Does anyone have sample code for using svydesign function in R?

In the “survey” vignette for R, it shows that you’re supposed to enter ID, weights, data set name, and fpc. In the example it shows the following:

dclus1 <- svydesign(id = ~dnum, weights = ~pw, data = apiclus1, fpc = ~fpc)

FPC is supposed to be the population size, but I do not have this variable in my dataset. What variables should I be using for id and fpc? The variables in my dataset are: year, datanum, serial, HHWT, STATEFIP, GQ, PERNUM, PERWT, AGE, HISPAN, HISPAND, RACAMIND, RACASIAN, RACBLK, RACPACIS, RACWHT, RACOTHER, POVERTY.

Does anyone have sample R code for weighting IPUMS USA data? I would like to get estimates and standard errors.

*** Edited on 8/2/21 to fix an error in the code.

Hi there,

The fpc argument is not required, so you can leave it empty. (The FPC argument can give extra precision when you know that the sample design has sampled a significant portion of a particular group. This isn’t the case for IPUMS USA, so the estimates would be indistinguishable with or without the FPC and the data doesn’t have the necessary information to use it. See the help for svydesign or Thomas Lumley’s book “Complex Surveys: A guide to Analysis Using R” for more details.)

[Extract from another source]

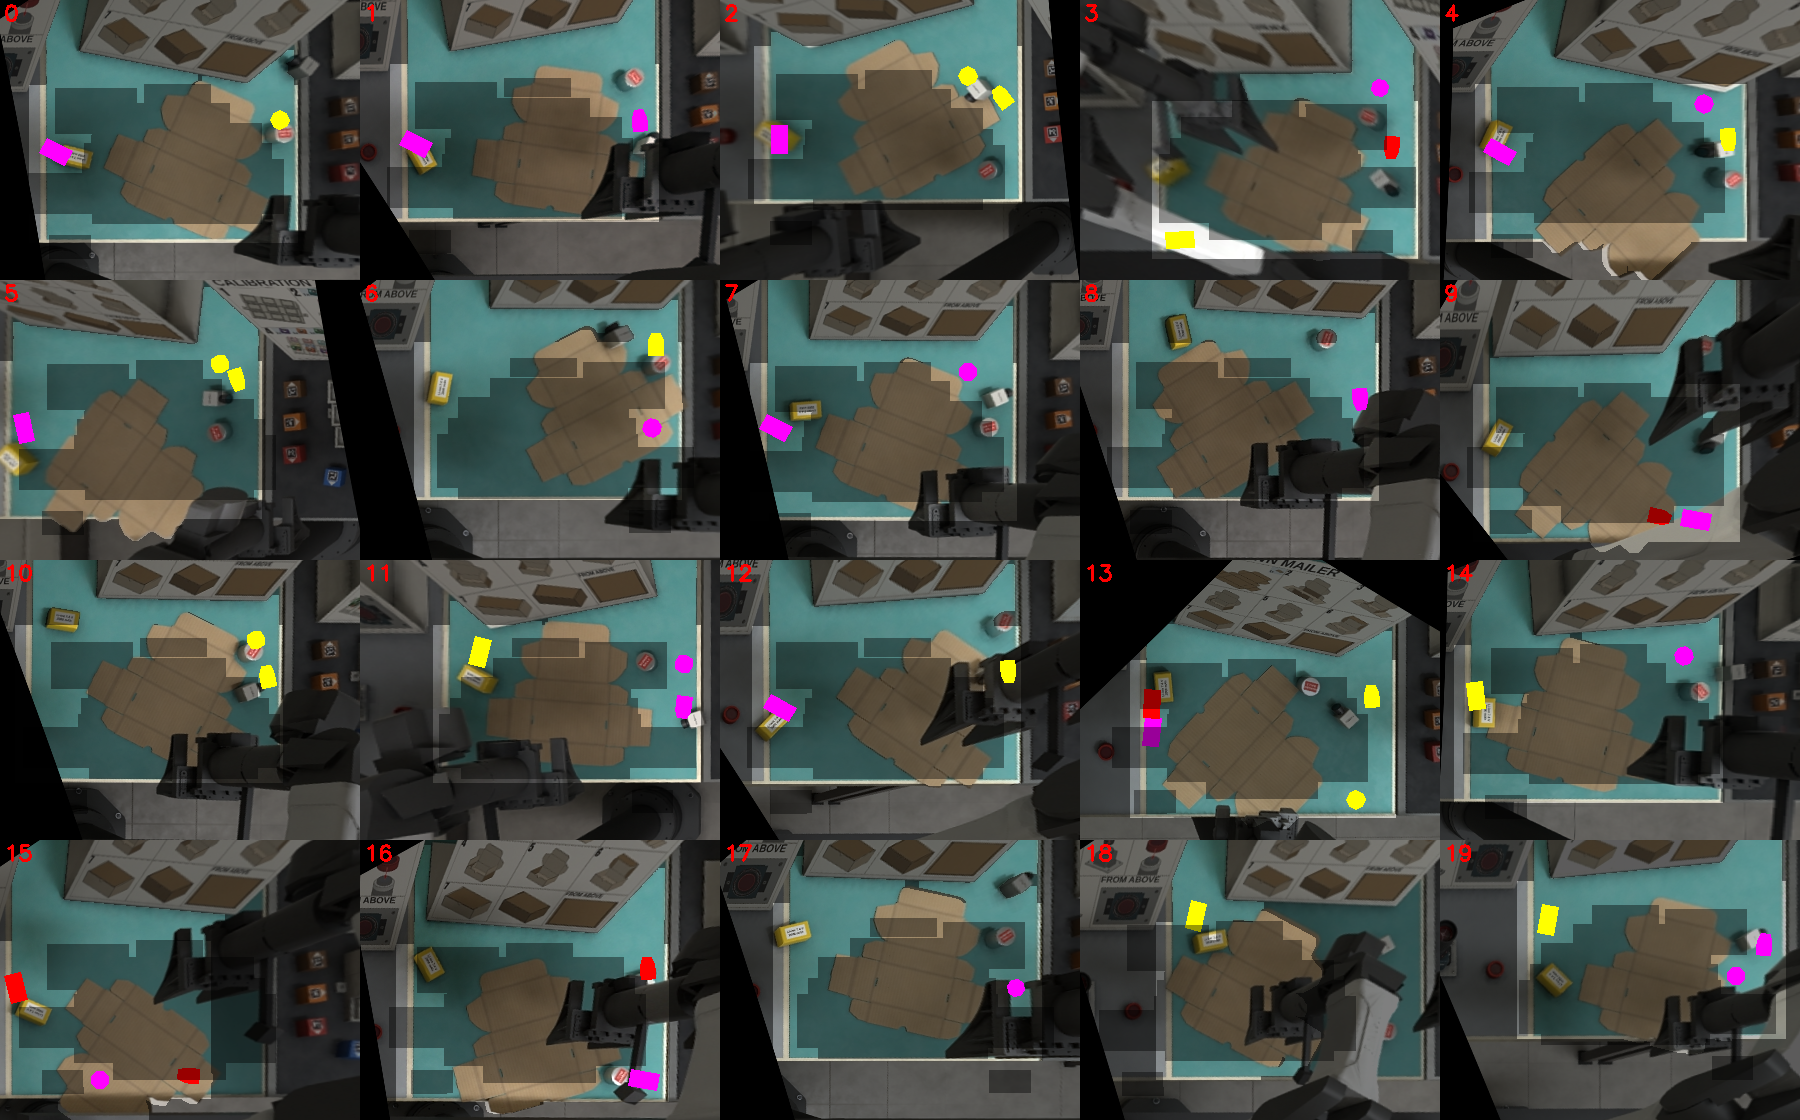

Based on the variables you’ve listed, I believe you will need to revise your extract to add the CLUSTER and STRATA variables, and then the following code should give you estimates using the person weights. If you are interested in weighting at the household level, you’ll need to use HHWT instead of PERWT.

library(ipumsr)

ddi <- read_ipums_ddi(“usa_00019.xml”)

data <- read_ipums_micro(ddi)

survey package instructions (Person Weights)

library(survey)

svy <- svydesign(~CLUSTER, weights = ~PERWT, strata = ~STRATA, data = data, nest = TRUE, check.strata = FALSE)

svymean(~HISPAN, svy)

srvyr package instructions (Person Weights)

library(srvyr)

svy <- as_survey(data, ids = CLUSTER, weights = PERWT, strata = STRATA, nest = TRUE)

summarize(svy, HISPAN = survey_mean(HISPAN))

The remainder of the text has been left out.